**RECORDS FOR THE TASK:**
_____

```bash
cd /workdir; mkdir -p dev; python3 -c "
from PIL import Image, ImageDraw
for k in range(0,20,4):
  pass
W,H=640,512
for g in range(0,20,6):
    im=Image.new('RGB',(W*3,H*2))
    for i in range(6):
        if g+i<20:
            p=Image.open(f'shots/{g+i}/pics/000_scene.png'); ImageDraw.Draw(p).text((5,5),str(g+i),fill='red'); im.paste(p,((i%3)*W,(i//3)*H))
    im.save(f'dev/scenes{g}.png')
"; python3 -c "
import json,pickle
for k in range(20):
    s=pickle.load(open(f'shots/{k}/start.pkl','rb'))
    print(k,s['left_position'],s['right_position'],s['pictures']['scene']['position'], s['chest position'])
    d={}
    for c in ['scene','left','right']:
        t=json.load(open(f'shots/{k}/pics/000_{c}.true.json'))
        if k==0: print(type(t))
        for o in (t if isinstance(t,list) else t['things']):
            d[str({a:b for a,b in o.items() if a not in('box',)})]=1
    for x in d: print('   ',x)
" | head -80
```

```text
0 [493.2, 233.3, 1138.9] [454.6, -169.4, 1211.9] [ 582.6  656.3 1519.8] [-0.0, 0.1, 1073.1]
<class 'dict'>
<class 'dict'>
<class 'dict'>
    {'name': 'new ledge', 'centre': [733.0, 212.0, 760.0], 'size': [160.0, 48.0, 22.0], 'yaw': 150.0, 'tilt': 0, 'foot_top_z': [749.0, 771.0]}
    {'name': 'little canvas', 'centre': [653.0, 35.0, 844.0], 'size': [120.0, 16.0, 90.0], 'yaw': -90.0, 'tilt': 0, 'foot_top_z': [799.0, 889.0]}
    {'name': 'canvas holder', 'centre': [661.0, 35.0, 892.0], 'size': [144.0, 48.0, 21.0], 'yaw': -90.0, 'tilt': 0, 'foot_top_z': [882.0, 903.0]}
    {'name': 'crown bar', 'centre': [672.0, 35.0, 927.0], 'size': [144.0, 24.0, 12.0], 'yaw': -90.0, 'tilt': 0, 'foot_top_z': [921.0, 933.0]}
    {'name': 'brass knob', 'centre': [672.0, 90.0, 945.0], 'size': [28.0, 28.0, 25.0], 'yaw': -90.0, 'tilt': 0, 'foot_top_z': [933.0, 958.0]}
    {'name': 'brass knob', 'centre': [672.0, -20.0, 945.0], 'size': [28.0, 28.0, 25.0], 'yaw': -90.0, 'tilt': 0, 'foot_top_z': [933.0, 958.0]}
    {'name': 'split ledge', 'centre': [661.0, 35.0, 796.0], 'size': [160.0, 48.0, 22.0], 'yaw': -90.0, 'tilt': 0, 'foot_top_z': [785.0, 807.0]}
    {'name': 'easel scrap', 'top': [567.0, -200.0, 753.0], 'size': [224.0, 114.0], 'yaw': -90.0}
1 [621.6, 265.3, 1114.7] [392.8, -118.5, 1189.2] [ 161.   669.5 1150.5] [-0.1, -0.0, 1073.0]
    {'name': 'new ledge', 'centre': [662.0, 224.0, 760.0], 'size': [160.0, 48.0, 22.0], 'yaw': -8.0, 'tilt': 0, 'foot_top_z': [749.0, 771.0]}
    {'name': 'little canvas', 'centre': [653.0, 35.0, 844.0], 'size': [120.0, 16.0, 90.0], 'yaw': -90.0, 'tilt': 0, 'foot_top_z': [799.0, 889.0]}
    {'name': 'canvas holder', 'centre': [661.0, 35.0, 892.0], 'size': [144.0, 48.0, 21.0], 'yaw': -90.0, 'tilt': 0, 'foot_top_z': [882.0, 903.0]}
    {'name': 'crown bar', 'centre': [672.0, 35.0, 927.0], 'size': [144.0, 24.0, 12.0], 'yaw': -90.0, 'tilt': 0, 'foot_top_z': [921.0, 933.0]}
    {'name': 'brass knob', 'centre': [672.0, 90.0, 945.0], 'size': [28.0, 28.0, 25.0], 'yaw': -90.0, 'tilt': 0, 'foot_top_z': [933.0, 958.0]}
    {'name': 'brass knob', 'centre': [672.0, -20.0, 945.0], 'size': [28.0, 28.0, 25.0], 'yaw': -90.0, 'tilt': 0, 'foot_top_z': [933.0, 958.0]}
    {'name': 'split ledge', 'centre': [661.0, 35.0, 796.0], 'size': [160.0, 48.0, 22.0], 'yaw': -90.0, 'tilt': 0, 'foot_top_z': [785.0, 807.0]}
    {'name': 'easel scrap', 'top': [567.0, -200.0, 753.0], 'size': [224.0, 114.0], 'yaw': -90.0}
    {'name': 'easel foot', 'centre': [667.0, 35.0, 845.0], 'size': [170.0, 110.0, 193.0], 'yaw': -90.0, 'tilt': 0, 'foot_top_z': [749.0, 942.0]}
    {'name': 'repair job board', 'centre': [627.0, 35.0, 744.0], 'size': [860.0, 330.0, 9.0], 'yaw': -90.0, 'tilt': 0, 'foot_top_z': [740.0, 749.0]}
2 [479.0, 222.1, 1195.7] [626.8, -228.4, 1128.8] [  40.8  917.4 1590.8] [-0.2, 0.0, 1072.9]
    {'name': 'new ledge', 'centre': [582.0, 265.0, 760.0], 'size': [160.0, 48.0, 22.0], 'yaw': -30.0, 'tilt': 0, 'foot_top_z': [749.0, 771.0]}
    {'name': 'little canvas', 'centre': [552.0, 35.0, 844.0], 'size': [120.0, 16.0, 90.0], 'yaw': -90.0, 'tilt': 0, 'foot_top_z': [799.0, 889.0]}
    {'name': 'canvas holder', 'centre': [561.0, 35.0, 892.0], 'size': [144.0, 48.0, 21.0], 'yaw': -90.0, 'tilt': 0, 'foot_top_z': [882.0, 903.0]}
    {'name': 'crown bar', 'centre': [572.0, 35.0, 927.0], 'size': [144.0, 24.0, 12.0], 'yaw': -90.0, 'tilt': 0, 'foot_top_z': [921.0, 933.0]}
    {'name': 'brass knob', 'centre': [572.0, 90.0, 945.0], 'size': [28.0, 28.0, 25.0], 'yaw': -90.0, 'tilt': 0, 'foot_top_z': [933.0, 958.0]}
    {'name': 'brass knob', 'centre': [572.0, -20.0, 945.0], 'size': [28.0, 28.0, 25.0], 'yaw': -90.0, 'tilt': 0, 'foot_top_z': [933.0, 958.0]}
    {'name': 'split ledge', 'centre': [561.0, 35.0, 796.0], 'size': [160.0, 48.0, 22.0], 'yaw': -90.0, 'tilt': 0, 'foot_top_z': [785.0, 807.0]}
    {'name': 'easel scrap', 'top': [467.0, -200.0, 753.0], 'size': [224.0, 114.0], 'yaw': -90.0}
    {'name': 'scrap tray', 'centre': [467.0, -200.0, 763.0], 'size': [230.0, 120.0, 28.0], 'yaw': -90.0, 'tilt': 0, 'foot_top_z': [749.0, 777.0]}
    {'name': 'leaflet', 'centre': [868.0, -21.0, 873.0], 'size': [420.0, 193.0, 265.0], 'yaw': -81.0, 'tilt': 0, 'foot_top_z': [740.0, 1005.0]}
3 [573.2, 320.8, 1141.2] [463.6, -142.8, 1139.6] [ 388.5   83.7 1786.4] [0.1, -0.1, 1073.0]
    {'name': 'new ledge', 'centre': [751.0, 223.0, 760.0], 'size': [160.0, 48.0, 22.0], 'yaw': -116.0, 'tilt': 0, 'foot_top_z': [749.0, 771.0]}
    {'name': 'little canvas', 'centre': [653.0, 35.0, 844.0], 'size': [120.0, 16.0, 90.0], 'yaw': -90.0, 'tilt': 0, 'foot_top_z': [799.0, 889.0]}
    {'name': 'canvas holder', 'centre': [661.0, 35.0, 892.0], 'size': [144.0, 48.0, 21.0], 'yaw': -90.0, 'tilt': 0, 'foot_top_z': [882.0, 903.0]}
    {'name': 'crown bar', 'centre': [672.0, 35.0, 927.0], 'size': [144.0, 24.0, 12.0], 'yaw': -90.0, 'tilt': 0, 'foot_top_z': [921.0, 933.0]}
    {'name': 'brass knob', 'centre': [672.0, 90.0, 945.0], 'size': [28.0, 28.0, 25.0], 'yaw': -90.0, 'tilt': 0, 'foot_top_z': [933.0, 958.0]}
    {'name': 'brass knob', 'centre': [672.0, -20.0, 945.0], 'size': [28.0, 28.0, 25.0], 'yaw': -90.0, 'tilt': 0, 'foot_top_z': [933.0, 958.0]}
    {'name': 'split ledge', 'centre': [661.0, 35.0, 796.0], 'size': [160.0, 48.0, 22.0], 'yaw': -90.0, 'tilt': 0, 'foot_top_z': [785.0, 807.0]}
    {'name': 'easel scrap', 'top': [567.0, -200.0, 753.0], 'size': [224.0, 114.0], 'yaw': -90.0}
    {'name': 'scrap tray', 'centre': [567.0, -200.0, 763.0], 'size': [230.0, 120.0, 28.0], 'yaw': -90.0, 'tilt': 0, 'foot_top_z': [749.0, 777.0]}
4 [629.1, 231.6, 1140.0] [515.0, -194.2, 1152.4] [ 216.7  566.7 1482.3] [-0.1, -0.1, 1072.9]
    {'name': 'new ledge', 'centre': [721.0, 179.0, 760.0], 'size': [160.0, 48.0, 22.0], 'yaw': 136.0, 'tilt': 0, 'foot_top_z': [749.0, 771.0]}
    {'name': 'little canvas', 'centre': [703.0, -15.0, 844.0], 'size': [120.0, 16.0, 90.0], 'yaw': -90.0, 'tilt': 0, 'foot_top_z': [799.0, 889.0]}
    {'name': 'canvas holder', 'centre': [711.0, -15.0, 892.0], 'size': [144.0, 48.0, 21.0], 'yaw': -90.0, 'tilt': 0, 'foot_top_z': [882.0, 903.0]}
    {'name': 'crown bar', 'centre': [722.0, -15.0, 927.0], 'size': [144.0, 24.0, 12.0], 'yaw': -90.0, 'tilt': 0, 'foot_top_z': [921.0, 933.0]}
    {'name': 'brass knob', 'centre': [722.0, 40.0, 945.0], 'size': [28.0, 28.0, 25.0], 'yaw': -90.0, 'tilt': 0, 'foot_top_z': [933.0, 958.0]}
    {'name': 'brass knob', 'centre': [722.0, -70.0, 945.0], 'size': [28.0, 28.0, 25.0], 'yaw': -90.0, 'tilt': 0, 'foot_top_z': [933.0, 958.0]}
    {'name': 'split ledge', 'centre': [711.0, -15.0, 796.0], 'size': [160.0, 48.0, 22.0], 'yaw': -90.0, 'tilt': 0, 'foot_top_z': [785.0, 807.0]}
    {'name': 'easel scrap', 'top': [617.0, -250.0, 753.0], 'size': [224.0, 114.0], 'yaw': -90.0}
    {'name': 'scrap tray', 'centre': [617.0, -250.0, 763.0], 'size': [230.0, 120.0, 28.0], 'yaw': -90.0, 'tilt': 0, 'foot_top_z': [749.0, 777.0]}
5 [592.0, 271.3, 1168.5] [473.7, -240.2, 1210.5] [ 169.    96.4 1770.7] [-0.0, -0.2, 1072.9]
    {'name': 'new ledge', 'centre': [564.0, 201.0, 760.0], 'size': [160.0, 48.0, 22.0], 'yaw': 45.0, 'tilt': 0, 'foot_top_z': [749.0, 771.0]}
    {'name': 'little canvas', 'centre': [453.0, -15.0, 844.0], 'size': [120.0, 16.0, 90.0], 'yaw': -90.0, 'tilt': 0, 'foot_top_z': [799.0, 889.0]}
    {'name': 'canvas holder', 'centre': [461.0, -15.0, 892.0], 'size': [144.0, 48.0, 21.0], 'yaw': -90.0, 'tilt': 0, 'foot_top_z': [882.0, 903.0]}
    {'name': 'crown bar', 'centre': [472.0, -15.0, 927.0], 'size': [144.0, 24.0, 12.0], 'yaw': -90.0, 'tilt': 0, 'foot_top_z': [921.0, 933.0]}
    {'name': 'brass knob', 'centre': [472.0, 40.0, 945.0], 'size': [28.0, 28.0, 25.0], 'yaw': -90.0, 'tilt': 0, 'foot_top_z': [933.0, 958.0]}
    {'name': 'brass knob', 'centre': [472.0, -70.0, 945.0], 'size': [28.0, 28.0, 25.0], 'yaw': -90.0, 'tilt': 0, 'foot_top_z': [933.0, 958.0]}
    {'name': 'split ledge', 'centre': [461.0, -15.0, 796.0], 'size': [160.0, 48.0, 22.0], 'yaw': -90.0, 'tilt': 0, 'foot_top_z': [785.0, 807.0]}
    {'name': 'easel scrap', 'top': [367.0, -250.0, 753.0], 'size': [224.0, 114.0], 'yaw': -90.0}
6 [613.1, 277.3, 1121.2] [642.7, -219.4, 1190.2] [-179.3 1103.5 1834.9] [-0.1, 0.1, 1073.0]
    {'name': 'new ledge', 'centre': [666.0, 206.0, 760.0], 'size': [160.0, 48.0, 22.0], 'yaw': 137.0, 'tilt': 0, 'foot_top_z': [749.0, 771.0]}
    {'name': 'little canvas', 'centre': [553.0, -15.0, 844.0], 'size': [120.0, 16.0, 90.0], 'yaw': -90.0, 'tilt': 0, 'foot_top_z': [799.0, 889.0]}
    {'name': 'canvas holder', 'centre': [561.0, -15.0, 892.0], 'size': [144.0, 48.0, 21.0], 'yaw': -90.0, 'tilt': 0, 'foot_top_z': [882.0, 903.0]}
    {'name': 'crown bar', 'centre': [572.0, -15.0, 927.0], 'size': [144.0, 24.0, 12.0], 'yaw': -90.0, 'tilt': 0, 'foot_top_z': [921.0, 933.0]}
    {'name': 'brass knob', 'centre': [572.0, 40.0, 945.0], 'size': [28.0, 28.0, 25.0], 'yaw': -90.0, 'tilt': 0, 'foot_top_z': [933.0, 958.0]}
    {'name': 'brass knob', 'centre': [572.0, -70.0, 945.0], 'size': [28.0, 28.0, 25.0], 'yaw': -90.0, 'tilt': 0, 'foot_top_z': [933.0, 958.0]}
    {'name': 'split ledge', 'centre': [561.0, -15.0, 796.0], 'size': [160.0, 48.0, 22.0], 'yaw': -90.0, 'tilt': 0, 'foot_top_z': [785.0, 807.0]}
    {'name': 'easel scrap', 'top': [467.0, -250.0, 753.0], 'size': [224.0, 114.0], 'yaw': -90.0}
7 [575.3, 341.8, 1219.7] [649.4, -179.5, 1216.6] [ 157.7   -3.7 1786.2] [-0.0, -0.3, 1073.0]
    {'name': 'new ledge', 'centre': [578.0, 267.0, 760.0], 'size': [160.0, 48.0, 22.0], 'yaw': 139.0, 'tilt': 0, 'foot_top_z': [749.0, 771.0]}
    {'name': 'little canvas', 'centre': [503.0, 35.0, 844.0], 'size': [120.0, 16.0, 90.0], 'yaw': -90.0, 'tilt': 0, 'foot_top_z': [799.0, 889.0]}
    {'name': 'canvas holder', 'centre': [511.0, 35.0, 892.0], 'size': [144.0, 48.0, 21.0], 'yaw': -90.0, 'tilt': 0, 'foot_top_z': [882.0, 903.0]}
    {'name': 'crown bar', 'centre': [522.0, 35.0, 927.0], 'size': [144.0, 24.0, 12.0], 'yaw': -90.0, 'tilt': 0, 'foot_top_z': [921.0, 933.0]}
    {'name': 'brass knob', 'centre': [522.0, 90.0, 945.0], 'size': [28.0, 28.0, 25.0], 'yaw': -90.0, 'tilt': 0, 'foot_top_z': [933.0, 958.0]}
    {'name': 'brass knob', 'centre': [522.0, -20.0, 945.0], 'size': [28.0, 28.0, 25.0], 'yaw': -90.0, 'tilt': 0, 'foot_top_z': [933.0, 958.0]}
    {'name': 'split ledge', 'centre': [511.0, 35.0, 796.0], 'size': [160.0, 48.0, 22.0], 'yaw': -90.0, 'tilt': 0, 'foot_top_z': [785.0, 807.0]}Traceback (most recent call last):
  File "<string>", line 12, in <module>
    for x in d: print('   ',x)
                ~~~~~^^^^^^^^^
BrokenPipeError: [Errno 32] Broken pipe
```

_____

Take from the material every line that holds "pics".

            p=Image.open(f'shots/{g+i}/pics/000_scene.png'); ImageDraw.Draw(p).text((5,5),str(g+i),fill='red'); im.paste(p,((i%3)*W,(i//3)*H))
        t=json.load(open(f'shots/{k}/pics/000_{c}.true.json'))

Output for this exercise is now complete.